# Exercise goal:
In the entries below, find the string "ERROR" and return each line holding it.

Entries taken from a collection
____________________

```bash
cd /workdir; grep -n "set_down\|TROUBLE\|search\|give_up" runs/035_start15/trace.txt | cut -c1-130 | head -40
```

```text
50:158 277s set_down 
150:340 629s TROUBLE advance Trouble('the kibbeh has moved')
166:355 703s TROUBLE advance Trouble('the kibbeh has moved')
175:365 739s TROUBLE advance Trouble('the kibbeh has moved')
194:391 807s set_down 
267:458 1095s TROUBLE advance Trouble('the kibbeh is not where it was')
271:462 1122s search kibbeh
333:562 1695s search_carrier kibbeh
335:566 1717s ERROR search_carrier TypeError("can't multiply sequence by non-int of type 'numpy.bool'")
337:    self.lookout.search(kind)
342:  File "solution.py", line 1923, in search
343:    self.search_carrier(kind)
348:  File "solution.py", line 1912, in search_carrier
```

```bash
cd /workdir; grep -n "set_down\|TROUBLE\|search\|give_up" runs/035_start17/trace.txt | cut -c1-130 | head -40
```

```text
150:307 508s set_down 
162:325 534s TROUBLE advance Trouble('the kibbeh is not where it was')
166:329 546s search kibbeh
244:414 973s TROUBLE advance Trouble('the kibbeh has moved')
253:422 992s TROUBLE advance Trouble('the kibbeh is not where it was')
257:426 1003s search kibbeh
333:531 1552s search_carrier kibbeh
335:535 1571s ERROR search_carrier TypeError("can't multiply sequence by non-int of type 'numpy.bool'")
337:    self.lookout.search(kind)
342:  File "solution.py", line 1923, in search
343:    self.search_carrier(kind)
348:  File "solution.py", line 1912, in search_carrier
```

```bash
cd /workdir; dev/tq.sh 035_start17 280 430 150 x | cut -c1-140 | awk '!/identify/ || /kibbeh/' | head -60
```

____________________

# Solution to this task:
335:566 1717s ERROR search_carrier TypeError("can't multiply sequence by non-int of type 'numpy.bool'")
335:535 1571s ERROR search_carrier TypeError("can't multiply sequence by non-int of type 'numpy.bool'")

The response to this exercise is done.